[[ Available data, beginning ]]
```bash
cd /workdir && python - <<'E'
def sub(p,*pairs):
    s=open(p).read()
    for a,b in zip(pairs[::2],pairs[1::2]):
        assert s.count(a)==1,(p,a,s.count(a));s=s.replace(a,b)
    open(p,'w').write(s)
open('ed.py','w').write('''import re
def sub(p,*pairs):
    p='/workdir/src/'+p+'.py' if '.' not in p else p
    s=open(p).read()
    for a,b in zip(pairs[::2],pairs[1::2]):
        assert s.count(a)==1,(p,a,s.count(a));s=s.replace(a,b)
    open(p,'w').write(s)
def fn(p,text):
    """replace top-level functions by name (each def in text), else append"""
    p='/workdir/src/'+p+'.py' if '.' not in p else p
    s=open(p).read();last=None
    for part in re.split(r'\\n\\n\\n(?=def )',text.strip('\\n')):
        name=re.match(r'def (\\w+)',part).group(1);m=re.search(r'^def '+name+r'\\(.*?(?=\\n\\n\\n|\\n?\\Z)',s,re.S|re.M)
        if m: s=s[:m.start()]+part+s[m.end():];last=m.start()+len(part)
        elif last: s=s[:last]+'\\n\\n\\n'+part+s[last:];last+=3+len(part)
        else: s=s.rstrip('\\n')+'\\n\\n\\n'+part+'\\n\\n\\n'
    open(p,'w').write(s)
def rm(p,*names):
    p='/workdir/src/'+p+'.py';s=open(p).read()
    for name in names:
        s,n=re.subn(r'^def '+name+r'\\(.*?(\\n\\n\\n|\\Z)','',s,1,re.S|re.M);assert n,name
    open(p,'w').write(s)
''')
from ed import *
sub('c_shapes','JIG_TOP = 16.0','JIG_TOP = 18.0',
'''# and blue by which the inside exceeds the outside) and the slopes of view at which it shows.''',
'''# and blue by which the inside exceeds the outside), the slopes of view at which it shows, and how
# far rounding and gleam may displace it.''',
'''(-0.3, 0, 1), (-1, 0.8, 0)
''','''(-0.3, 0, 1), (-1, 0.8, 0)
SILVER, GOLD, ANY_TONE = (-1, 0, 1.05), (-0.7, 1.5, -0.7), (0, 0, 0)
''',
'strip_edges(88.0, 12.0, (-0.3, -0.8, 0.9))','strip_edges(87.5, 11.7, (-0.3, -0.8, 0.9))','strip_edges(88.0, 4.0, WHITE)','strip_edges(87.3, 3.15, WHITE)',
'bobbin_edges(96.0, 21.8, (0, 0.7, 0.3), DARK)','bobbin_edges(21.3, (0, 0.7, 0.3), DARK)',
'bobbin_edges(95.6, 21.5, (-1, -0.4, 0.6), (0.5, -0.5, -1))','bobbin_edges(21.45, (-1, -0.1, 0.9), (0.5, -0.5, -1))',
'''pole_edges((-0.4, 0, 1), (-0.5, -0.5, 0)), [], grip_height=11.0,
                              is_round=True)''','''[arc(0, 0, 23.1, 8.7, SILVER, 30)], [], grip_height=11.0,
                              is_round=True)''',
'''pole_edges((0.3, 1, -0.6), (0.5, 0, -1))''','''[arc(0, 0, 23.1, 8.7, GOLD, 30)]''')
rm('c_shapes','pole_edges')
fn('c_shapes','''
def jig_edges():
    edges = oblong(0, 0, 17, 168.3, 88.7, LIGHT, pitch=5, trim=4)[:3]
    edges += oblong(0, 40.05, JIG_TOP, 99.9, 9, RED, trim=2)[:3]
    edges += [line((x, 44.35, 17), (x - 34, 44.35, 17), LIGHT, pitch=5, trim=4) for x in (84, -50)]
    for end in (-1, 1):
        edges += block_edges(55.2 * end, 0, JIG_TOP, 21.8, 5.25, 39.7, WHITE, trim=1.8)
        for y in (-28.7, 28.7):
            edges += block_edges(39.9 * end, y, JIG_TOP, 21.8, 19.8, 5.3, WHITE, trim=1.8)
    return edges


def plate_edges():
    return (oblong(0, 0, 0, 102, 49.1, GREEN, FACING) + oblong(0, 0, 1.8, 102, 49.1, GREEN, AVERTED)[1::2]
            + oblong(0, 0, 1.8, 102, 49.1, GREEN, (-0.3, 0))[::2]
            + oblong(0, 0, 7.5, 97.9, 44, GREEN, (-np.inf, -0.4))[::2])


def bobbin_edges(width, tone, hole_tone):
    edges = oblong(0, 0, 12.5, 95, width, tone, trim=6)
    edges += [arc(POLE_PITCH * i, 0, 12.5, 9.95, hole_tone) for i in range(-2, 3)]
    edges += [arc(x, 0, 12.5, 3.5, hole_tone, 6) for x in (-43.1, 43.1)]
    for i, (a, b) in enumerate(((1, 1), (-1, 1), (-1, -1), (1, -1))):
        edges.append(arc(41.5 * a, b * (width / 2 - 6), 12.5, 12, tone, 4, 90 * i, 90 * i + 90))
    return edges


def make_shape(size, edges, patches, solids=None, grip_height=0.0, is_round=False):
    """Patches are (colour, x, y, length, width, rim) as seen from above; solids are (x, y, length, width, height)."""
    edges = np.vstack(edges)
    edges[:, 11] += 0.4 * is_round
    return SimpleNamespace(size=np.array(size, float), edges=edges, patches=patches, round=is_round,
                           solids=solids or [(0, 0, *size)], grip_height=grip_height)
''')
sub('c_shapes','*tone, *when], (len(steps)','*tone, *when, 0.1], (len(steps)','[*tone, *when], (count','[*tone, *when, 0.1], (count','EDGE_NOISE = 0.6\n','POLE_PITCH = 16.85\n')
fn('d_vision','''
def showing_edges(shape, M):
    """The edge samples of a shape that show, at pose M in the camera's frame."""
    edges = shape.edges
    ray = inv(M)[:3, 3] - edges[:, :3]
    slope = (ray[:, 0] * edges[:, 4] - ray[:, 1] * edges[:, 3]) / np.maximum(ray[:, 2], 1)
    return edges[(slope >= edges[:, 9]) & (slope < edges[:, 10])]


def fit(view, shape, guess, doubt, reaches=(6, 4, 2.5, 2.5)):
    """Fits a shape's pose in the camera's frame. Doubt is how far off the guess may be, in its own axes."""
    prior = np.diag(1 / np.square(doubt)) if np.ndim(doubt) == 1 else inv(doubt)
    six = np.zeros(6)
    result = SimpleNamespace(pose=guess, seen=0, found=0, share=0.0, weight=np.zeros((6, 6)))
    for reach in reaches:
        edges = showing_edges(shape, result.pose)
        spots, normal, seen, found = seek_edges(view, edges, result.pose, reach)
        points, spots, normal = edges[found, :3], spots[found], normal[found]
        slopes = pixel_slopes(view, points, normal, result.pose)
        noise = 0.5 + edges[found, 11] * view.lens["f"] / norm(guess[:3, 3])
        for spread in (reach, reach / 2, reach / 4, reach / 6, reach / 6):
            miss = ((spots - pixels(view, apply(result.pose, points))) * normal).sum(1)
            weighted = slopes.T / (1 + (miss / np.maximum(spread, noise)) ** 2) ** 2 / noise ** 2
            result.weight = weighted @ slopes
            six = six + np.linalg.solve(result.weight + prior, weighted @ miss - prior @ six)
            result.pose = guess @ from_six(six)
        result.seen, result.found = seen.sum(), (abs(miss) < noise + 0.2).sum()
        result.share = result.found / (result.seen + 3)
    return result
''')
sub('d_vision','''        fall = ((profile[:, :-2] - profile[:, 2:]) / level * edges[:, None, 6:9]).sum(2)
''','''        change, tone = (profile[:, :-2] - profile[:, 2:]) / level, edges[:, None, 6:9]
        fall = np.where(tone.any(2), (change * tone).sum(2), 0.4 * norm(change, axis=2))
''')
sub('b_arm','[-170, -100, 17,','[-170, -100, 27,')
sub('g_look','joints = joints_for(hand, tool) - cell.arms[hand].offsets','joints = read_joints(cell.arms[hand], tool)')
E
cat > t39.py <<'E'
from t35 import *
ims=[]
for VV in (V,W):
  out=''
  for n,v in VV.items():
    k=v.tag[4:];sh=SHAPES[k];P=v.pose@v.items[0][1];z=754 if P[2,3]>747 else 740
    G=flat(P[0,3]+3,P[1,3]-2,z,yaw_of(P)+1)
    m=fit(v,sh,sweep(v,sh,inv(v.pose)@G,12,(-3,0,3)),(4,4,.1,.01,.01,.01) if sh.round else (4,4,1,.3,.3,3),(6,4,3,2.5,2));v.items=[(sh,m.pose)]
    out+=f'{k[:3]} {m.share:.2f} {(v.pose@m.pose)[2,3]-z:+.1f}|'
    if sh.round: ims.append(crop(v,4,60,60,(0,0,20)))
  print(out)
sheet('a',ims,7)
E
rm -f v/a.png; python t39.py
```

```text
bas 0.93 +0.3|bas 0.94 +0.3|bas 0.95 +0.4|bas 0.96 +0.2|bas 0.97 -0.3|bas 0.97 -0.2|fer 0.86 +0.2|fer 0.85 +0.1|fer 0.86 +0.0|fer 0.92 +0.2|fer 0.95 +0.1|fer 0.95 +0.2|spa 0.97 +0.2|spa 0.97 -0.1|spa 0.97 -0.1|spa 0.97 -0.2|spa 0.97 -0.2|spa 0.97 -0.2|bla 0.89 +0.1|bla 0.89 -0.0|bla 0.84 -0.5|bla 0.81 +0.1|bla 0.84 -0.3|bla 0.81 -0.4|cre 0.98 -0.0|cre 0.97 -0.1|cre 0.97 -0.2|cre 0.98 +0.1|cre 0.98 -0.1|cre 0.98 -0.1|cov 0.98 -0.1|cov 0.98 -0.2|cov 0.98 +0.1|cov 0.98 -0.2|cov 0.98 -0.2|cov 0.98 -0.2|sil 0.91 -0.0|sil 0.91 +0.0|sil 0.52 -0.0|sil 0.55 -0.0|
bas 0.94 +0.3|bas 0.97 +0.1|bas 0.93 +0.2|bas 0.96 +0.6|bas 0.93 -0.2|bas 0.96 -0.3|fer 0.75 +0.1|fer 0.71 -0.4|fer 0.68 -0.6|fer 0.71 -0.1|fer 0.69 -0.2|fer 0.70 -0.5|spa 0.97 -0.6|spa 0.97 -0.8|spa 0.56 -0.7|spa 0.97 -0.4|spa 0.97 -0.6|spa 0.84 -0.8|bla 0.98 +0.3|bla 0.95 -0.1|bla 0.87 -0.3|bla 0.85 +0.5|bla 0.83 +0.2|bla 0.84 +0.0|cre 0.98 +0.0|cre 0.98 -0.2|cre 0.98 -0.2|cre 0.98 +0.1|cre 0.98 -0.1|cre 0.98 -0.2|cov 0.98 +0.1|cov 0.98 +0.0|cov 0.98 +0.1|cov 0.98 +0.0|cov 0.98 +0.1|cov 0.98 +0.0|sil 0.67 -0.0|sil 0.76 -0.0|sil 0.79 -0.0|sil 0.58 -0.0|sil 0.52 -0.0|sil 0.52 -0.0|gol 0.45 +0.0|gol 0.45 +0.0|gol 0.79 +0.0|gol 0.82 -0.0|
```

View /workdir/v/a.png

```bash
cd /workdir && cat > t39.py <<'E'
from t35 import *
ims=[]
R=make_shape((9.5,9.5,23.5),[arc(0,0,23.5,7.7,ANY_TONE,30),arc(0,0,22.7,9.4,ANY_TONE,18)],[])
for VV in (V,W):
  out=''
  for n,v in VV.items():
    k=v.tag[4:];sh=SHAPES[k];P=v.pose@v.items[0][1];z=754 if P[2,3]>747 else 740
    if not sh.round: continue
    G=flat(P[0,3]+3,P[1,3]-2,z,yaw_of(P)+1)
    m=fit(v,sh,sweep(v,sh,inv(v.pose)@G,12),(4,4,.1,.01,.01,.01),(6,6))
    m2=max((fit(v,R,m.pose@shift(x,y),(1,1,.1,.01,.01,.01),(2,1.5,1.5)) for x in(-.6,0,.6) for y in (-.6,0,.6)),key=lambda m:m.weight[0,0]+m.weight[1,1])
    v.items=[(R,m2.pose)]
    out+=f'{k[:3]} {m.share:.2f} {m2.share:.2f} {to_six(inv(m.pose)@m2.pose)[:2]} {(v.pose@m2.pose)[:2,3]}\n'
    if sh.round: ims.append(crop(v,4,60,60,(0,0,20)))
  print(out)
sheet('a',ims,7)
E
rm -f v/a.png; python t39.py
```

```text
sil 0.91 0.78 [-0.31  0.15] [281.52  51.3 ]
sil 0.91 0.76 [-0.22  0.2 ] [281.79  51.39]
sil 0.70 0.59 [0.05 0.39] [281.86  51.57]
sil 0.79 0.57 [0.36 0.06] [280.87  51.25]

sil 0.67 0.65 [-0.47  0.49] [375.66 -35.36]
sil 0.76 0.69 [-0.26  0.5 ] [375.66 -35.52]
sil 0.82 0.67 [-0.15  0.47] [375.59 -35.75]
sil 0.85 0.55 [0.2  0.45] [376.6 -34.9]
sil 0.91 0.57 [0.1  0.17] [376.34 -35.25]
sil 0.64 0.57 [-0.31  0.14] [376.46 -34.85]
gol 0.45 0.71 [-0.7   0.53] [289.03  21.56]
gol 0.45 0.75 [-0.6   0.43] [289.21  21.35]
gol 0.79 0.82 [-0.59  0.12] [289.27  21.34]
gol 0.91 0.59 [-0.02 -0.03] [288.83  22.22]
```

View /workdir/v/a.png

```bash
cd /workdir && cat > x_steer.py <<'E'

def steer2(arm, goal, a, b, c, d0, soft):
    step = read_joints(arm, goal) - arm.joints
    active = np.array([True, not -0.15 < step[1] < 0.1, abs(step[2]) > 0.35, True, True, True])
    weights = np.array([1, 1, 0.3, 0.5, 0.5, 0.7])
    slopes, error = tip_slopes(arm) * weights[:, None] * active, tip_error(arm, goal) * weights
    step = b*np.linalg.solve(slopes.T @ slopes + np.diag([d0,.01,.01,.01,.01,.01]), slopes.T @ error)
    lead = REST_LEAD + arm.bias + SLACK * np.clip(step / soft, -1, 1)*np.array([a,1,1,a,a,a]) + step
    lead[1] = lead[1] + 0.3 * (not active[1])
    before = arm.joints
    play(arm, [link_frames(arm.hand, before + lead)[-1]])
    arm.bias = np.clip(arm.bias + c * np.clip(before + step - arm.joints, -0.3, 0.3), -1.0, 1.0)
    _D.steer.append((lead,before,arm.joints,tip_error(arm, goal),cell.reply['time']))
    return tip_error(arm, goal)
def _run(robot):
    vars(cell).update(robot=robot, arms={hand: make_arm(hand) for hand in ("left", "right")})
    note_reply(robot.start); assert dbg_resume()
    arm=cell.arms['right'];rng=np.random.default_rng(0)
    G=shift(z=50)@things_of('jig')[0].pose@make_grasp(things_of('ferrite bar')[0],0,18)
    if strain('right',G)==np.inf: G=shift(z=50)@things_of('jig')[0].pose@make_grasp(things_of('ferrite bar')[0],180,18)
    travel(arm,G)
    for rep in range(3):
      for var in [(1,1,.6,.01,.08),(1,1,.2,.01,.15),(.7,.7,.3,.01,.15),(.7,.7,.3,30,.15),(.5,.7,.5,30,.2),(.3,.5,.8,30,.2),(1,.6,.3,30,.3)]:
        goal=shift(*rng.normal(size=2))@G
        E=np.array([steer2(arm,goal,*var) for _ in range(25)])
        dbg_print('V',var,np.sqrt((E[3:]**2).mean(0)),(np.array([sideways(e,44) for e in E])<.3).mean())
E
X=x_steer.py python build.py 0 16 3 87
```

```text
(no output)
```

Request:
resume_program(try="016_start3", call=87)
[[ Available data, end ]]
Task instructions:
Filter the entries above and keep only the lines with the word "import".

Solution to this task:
open('ed.py','w').write('''import re
from ed import *
from t35 import *
from t35 import *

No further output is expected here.